2. Human-friendly defining of relations. Meaning without appropriately defined relations may be incorrect. For example, "a hammer is at the second shelf in the left box" may mean that the given shelf is inside the box or this box is at the given shelf.
3. Semantics usage inside hypertext, which makes it (with identification and relations) human-friendly. And this is, in fact, simplified Semantic Web.
4. Semantic wrapping. All information elements (files, graphical controls, web page elements, etc) do not have meaning by themselves. Usually it is attributed by human mind. However, to order information efficiently, we need meaning directly linked with these elements.
5. Notion of textlet, which may (a) be requested with questions in a human-friendly form, which is quite close to natural language, and (b) responds with answers with the same form.
6. Context is needed to make meaning area more narrow or wider. For example, a context of tools may narrow to one of hammers, but also we may extend a context of hammers to one of tools.
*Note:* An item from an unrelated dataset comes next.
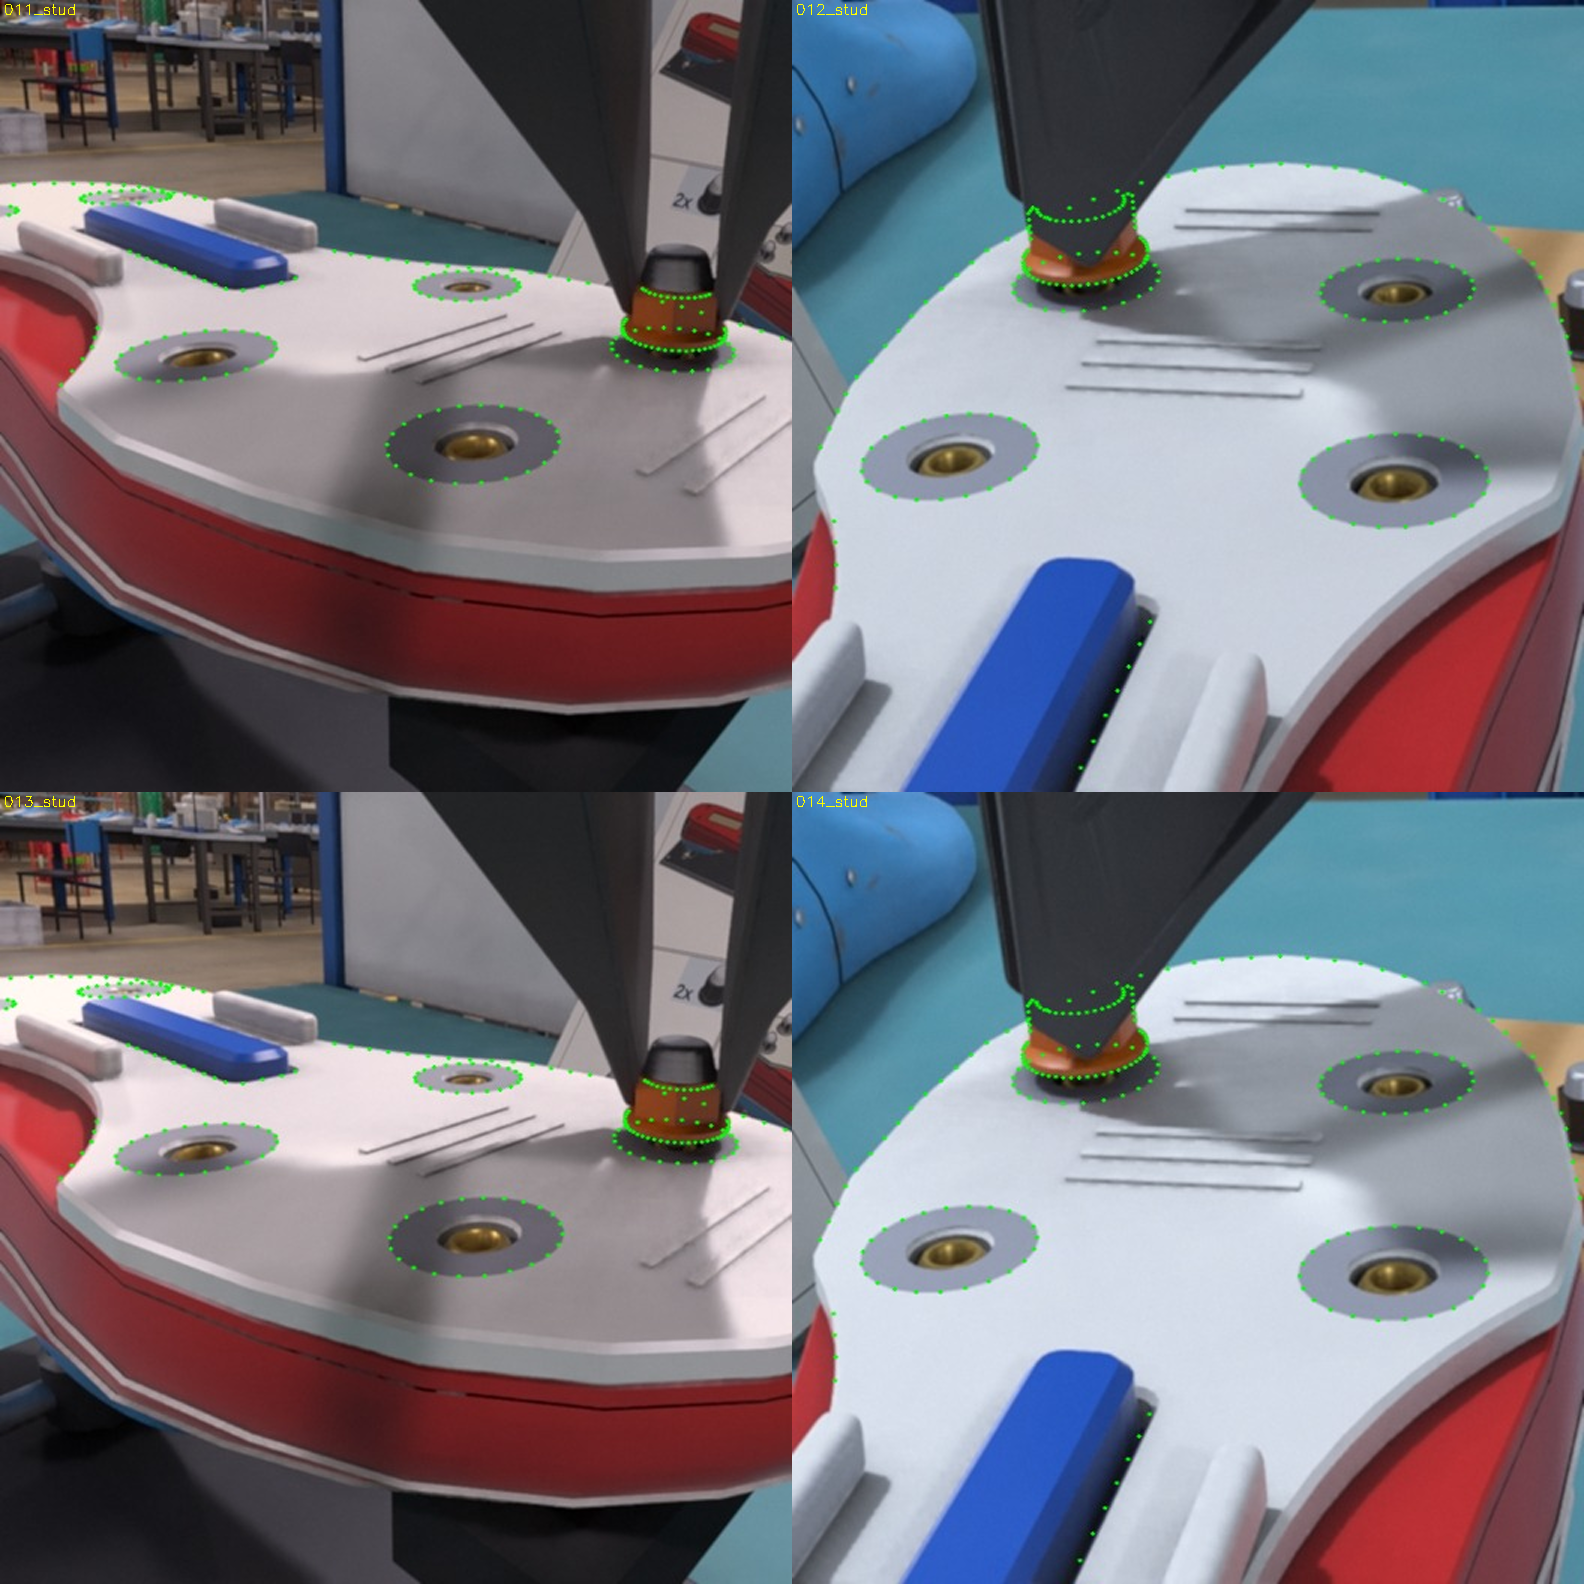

7. Semantic line interface (SLI) may combine features of command line (CLI) and graphical interface (GUI). CLI features may include top level access to any identifier and an order of identifiers which is similar to natural language one. GUI features may include convenient information representation in checkboxes, lists, etc.
Such approach is more appropriate for several conceptions, which may work more efficiently under new circumstances. Thus, voice control may be more efficient coupled with SLI, which is more similar to natural language. Augmented reality and image recognition may use direct references to real things, which would be accessed by users easier. But what matters even more is this approach is a part of broader semantic ecosystem, which embraces not only interface and its elements, but also other parts of OS, Web, etc. This, in own turn, means that an ordinary user may access even to programming interfaces (semantically wrapped and represented as textlets).
More details you may find in Future of operating system and Web: Q&A
The example of SLI you may find below: how to set up timeout for monitor turning off? Almost any function is hidden in hierarchy of menu/dialog/tab calls, which makes their calls are not very intuitive.
Instead of that we may use SLI, which would provide top-level access for any function and combines certain features of both CLI and GUI. Thus, you can start typing "turn off" and SLI would hint which identifiers are available (possibly, restricted by some context). After "turn off monitor" function found, SLI would display the corresponding control.